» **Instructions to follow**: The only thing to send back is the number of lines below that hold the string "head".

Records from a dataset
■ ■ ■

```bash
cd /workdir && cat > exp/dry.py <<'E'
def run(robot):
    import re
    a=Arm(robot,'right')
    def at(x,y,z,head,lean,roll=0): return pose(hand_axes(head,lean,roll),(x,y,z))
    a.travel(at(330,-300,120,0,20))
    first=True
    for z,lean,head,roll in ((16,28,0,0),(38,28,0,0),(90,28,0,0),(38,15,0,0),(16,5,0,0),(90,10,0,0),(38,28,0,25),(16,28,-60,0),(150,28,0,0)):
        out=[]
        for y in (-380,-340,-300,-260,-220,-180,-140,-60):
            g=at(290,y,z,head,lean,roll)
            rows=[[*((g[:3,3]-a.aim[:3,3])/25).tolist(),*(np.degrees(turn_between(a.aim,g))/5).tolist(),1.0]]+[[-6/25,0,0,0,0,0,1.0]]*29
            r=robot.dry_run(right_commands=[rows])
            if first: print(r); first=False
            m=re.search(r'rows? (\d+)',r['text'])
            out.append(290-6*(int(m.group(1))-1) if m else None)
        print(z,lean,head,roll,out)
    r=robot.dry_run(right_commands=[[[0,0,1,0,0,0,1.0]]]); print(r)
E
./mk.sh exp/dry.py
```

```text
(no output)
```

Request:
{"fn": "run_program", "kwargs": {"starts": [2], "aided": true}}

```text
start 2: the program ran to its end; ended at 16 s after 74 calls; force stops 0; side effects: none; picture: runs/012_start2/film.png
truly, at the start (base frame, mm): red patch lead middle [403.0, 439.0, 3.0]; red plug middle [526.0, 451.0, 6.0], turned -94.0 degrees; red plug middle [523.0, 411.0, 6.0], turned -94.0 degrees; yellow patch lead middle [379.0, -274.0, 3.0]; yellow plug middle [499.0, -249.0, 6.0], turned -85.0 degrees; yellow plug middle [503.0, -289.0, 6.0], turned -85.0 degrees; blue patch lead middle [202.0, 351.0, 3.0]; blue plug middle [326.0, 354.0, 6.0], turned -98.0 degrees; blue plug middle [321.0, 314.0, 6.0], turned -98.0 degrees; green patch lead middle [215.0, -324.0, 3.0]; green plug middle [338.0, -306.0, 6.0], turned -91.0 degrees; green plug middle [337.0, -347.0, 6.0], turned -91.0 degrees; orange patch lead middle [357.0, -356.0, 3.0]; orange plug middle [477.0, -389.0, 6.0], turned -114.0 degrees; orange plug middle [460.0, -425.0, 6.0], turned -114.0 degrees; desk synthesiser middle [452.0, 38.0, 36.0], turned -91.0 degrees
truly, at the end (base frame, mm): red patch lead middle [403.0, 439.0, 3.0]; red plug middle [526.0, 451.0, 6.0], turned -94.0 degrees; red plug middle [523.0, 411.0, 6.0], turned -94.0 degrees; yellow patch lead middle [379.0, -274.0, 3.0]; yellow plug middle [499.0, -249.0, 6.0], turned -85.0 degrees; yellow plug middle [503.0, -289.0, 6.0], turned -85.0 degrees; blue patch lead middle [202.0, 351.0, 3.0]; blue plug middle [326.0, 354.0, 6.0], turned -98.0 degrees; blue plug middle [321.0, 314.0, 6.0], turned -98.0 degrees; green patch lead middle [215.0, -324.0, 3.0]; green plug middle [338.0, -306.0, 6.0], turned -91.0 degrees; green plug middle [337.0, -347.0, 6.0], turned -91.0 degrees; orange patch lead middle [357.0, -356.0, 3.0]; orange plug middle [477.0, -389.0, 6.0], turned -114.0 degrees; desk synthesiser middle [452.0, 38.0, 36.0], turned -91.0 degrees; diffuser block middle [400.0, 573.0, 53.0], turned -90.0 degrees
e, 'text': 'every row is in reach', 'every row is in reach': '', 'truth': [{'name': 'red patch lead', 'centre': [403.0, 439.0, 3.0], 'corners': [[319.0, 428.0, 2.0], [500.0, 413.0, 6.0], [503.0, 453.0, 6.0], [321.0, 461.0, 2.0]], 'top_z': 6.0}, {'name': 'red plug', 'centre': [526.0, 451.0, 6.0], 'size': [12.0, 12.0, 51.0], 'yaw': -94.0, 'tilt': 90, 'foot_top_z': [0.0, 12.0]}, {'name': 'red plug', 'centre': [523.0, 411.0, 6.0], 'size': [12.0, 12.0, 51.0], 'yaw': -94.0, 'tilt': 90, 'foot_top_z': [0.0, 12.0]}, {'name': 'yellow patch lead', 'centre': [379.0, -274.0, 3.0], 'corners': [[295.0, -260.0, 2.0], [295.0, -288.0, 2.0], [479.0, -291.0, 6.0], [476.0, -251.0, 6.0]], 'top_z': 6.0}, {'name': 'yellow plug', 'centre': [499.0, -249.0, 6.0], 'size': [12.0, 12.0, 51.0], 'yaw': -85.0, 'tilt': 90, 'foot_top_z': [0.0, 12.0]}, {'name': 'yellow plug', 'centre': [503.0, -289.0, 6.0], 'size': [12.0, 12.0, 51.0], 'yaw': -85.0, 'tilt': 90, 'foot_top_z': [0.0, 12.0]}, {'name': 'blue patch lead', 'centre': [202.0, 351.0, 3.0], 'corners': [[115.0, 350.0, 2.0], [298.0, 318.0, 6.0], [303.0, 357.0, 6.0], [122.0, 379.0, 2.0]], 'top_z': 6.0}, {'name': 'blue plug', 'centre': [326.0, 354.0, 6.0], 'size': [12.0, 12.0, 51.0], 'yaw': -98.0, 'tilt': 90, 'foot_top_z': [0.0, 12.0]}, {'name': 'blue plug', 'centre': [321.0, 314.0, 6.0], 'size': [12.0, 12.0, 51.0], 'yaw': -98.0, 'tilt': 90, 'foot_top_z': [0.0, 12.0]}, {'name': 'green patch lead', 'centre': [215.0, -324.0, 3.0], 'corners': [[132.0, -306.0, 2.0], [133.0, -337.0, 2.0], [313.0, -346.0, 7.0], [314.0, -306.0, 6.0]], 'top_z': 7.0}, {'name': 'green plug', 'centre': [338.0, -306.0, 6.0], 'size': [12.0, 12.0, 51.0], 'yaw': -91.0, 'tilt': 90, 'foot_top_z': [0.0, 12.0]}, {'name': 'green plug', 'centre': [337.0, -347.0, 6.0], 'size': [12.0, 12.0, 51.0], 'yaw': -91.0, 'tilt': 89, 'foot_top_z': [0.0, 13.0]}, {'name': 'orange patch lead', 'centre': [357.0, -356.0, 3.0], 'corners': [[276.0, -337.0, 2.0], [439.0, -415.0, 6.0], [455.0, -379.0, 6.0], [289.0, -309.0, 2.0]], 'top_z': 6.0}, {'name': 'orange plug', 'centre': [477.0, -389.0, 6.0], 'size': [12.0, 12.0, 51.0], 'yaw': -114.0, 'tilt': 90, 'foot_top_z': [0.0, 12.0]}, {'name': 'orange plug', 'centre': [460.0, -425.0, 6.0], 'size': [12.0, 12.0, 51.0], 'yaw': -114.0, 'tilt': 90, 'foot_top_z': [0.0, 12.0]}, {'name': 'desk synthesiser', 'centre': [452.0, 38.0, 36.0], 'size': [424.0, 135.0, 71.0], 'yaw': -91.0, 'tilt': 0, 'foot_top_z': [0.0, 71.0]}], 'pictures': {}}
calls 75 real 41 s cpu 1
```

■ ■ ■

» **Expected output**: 4